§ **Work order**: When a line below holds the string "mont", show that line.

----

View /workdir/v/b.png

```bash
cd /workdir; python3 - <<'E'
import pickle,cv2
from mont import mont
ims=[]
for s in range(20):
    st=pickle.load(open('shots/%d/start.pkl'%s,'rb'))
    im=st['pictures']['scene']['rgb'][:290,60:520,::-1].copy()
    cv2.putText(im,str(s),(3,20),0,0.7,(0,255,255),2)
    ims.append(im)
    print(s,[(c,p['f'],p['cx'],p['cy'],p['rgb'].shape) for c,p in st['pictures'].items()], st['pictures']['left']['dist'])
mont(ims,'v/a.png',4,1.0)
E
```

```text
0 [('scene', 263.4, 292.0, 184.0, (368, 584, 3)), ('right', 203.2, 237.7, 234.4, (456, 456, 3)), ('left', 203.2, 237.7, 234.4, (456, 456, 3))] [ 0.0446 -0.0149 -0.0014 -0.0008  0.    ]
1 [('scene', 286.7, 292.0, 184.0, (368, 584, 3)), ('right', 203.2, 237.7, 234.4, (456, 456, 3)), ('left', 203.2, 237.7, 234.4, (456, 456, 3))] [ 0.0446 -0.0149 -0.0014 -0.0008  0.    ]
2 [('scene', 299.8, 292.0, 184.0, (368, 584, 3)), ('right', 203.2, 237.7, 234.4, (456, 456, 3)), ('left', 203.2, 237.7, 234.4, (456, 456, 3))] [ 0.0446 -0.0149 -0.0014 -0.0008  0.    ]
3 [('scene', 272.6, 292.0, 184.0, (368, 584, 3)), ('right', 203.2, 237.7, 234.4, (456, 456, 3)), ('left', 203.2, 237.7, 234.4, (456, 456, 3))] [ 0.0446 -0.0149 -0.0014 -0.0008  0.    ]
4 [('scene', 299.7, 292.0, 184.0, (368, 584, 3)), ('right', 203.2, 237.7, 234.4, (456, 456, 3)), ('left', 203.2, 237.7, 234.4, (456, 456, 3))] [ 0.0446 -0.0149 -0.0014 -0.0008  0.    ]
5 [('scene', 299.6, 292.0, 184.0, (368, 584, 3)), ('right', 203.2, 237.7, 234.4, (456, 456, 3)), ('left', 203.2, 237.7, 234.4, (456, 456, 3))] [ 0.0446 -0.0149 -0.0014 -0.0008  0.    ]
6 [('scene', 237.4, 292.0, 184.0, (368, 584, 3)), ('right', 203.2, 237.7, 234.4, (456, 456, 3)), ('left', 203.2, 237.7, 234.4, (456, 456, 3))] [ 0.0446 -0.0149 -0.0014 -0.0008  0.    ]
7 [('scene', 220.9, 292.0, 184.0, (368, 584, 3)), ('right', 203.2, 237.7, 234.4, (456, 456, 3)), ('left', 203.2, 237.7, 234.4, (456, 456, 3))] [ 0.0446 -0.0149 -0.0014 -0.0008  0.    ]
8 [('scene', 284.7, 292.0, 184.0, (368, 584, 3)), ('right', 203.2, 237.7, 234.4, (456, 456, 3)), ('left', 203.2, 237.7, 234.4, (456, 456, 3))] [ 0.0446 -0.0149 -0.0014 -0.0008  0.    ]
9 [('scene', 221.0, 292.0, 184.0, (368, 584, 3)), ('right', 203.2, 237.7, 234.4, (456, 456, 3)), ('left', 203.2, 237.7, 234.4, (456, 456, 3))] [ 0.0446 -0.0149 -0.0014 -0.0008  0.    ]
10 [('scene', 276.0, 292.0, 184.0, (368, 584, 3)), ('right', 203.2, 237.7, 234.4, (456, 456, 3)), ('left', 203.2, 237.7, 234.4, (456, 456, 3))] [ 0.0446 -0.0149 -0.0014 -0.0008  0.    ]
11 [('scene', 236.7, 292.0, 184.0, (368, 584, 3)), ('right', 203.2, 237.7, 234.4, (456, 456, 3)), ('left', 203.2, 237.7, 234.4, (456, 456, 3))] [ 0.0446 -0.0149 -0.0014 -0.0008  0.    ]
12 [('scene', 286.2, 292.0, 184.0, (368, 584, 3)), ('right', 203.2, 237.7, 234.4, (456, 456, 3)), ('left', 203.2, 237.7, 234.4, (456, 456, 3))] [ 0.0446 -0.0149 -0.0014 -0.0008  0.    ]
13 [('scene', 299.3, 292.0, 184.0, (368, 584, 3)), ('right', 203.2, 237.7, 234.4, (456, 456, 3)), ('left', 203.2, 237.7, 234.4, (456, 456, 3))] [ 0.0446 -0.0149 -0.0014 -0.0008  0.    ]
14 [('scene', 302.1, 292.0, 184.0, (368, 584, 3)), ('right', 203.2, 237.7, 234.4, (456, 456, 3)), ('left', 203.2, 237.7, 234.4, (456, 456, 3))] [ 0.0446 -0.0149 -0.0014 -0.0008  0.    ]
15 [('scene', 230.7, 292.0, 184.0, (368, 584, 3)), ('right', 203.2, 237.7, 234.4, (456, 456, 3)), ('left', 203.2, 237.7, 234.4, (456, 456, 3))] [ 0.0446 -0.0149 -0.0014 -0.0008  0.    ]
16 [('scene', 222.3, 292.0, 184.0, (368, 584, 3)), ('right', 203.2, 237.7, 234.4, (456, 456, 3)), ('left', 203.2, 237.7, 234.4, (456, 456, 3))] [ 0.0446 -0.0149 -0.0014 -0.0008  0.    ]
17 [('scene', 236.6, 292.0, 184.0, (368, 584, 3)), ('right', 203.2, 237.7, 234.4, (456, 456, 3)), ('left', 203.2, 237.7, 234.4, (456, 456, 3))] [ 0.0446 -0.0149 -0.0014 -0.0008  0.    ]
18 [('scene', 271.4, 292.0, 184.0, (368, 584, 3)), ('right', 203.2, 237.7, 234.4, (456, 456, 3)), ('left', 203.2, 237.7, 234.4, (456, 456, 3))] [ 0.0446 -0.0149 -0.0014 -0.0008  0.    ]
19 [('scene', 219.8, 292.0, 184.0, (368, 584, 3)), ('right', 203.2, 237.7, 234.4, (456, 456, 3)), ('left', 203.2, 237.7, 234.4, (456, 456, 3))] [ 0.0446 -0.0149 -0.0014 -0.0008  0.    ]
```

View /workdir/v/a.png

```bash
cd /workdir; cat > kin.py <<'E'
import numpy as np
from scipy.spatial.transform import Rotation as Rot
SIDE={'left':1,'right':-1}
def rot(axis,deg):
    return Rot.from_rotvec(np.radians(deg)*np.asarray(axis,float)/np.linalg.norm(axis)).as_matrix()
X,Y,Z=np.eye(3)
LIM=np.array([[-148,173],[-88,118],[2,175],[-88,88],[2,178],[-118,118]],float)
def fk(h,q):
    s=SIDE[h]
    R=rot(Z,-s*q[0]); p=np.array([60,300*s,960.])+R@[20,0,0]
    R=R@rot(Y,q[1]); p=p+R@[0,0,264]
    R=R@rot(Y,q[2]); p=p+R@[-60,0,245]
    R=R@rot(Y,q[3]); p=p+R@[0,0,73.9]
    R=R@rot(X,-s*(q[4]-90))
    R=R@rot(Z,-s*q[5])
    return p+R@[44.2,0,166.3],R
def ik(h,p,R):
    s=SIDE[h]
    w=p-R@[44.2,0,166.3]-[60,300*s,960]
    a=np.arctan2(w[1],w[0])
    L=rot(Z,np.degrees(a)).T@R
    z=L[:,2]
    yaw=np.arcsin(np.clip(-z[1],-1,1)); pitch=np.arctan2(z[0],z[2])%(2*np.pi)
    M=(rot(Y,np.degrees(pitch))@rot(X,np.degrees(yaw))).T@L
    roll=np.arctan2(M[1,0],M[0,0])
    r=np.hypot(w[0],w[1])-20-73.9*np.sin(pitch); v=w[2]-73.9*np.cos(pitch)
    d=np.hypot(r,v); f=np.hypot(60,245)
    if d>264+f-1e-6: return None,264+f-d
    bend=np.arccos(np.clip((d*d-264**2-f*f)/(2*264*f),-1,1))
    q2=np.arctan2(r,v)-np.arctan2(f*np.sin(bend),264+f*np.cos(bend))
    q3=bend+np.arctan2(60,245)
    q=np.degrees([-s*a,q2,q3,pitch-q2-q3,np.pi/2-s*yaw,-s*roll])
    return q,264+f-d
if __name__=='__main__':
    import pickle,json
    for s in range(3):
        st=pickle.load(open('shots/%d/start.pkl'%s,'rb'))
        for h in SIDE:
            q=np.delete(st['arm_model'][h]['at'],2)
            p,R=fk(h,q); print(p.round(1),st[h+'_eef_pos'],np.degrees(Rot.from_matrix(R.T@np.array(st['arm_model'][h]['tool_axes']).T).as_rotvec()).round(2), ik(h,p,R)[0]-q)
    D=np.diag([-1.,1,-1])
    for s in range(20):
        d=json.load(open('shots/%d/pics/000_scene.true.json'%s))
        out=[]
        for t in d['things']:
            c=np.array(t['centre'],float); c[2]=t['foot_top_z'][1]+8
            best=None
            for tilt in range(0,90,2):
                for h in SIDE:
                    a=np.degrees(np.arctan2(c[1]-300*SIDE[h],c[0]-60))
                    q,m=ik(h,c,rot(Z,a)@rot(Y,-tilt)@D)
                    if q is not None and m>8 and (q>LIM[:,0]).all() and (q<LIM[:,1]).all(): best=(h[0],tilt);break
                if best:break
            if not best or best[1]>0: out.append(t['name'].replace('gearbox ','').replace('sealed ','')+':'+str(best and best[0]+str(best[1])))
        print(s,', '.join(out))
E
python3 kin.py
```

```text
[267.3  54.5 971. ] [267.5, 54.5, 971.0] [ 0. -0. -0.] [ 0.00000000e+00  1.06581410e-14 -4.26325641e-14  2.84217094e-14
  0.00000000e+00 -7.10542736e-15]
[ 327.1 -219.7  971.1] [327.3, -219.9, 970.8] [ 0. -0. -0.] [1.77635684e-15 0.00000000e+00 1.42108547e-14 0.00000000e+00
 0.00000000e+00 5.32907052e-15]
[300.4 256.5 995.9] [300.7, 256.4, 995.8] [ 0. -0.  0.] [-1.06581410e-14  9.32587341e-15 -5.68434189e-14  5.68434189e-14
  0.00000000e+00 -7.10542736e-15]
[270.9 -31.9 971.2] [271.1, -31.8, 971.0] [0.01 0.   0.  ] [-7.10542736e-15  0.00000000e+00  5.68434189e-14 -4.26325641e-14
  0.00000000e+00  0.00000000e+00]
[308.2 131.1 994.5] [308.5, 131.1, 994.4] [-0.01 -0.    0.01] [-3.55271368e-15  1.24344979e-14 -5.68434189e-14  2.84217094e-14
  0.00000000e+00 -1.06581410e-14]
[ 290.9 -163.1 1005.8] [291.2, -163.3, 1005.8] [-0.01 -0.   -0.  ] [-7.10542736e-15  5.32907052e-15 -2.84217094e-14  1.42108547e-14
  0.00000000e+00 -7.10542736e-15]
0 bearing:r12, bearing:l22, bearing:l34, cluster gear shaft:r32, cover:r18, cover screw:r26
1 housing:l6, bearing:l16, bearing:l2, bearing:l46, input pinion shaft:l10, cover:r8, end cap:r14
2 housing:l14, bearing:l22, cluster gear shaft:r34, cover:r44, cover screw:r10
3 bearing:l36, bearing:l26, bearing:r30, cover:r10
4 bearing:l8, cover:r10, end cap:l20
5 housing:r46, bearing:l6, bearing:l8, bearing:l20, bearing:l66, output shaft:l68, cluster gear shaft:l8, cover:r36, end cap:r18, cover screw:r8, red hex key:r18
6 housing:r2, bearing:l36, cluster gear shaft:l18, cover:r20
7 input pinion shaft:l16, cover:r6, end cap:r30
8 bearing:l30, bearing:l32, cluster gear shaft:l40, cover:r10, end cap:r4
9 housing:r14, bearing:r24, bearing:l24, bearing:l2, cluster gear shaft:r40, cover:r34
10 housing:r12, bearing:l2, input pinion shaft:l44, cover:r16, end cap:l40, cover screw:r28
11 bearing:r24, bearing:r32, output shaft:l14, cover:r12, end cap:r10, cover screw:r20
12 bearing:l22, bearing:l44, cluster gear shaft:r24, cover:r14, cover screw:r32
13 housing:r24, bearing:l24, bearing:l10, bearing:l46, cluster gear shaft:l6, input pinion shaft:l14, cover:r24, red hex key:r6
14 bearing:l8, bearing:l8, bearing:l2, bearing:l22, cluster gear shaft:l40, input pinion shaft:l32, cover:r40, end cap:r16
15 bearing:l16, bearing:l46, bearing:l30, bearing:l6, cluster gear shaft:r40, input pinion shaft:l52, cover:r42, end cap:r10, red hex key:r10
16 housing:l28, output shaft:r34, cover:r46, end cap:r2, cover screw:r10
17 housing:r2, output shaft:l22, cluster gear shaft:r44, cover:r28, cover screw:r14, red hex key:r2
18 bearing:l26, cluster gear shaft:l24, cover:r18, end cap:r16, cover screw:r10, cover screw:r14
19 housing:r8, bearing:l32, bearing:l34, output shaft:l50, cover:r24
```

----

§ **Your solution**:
from mont import mont
mont(ims,'v/a.png',4,1.0)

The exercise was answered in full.